Open Sourcing Modern Acupuncture: Part Four, Stamina

Recently I had an interesting conversation with a prospective POCA Tech student, who described to me his efforts to research acupuncture schools. He told me that he spoke with a current student at a Classical Chinese Medicine program, who reacted with horror when he heard that the prospective student was considering POCA Tech. Apparently the CCM student exclaimed, “I would never allow anyone from THAT SCHOOL to give me acupuncture!”

The prospective student looked at me — the Director of That School — expectantly.

“Well,” I said, “in terms of patients, he’s not exactly our target demographic.”

I remembered this conversation when I was thinking about Modern Acupuncture, and about target demographics, and what ordinary people (as opposed to Classical Chinese Medicine students) want from acupuncture.

Something that POCA and Modern Acupuncture agree on is that people who want to get acupuncture don’t like to be surprised. Acupuncture treatment plans for any condition, but particularly for chronic conditions, are not best executed in a chaotic environment, or even just one where the hours and the location change frequently.  Important things that acupuncture clinics can provide to patients are consistency, stability, and predictability. Before I was a community acupuncturist, when I was doing what a lot of acupuncturists do and changing my practice location and my hours every 6 months or so, I was lucky enough to have a small group of loyal regulars who followed me around. That was kind of them, but not particularly good for them. (Or for me, but that’s a different story.) And it was a small group of patients who were loyal to me, personally, not a big patient base that had deep confidence that a clinic would be there for them and their loved ones. As I said, I wasn’t a community acupuncturist then.

Something we tell POCA Tech students regularly is that, to be a successful community acupuncturist, you need to be OK with being boring (and bored) in a certain way. You need to like routines; you need to like doing some of the same things over and over. Because people show up to a community clinic with the same problems, over and over. Back pain, neck pain, sinus congestion, anxiety; you have to be prepared to address them over and over, because even though they’re old hat to you after awhile, for any given patient, any one of those boring-to-you problems might be what’s standing between them and a decent quality of life. And if you know what works, that’s what they’ll want you to use, no matter how many times you’ve used it before and how unexciting it is to you at that point. Fortunately multiple strategies work for acupuncture, and you can mix up your approaches to keep them interesting to you while still being effective for your patient. But if you are expecting every treatment to be a transcendental revelation of the beauty of Classical Chinese Medicine, you should not be working in a community acupuncture clinic.

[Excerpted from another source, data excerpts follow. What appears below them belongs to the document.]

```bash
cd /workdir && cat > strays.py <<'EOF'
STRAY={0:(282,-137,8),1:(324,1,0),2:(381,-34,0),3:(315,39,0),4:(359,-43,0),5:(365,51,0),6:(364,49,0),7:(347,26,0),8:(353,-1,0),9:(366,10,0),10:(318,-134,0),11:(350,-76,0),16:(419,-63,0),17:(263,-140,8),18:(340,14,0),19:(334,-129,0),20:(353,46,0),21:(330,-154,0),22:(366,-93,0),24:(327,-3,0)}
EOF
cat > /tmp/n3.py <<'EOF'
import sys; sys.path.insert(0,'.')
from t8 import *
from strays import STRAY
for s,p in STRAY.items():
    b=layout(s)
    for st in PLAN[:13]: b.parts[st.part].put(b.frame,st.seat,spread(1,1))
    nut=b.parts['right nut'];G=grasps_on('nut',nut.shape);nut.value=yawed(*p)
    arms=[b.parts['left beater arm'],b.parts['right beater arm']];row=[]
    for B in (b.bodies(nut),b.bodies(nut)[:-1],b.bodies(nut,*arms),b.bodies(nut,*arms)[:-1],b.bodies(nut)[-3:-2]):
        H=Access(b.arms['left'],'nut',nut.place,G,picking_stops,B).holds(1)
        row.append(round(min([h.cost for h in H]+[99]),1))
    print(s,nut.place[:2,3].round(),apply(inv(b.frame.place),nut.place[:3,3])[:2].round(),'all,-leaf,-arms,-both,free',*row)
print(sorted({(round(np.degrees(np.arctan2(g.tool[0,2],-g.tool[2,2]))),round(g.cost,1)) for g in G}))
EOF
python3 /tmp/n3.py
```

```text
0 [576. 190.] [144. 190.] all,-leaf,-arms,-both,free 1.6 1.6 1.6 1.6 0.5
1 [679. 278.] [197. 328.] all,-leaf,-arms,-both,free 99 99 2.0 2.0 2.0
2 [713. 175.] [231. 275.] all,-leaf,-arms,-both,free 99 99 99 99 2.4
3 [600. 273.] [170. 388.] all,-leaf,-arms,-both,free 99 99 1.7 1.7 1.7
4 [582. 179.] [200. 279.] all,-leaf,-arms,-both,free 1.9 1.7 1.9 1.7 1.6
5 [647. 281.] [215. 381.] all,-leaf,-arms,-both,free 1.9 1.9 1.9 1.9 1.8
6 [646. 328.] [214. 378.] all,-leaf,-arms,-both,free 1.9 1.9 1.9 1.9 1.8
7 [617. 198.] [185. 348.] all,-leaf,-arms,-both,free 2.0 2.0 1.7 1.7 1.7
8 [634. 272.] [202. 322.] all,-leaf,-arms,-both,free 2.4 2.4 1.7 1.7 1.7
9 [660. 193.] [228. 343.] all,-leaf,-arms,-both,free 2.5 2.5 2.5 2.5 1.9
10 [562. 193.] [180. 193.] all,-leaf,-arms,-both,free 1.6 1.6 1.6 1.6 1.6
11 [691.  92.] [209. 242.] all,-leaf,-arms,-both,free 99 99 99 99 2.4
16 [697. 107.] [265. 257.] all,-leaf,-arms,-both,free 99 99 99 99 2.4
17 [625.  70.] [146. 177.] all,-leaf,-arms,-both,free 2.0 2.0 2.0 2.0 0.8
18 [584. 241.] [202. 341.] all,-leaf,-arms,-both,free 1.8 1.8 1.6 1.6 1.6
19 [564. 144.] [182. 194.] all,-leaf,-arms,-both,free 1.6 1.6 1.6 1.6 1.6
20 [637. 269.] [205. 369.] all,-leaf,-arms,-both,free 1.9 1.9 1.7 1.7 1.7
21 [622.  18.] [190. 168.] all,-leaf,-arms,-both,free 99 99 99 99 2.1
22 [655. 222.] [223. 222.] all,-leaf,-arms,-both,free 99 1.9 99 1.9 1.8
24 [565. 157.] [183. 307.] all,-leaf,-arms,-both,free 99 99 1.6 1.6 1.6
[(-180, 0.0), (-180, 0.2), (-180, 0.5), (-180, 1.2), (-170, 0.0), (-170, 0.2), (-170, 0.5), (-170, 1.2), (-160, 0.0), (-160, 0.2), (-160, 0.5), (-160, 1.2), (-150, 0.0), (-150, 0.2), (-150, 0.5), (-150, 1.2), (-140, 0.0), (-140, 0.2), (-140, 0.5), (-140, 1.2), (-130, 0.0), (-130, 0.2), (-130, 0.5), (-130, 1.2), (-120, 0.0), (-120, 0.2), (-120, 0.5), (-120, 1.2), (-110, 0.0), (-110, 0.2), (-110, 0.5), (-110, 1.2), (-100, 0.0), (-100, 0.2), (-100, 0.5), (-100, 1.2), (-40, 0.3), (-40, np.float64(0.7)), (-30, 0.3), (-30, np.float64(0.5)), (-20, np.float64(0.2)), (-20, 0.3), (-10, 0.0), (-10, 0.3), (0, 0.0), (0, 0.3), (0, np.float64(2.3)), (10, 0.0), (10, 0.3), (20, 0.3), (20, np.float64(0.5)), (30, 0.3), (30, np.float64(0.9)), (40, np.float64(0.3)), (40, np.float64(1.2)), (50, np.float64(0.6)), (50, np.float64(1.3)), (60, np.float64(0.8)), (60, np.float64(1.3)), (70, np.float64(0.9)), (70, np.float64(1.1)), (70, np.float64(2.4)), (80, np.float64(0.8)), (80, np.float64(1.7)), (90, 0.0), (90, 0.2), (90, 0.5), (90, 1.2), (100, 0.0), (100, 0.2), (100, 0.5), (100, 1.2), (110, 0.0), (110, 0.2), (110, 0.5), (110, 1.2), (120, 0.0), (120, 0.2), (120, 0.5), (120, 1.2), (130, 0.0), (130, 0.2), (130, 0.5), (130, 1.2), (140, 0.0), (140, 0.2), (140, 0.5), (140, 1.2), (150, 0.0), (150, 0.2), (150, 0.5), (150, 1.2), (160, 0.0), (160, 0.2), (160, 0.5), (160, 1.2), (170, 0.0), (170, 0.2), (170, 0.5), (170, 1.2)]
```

And here’s the thing about working in and/or managing an acupuncture clinic that has grown into being a collective resource for its surrounding community: you can expect ongoing waves of patients who are just now discovering the effectiveness of acupuncture, because one of their family or friends got good results. So here they are, prepared to be astonished by your most routine treatments when they get relief for something that’s been bothering them forever. It’s same-old same-old for you, but new and wonderful to them. So, beyond being boring and consistent on an individual patient level, you get to be boring and consistent for ever-expanding networks of patients. For generations. For decades. If you’re really good at this, your reward is to be fractally boring.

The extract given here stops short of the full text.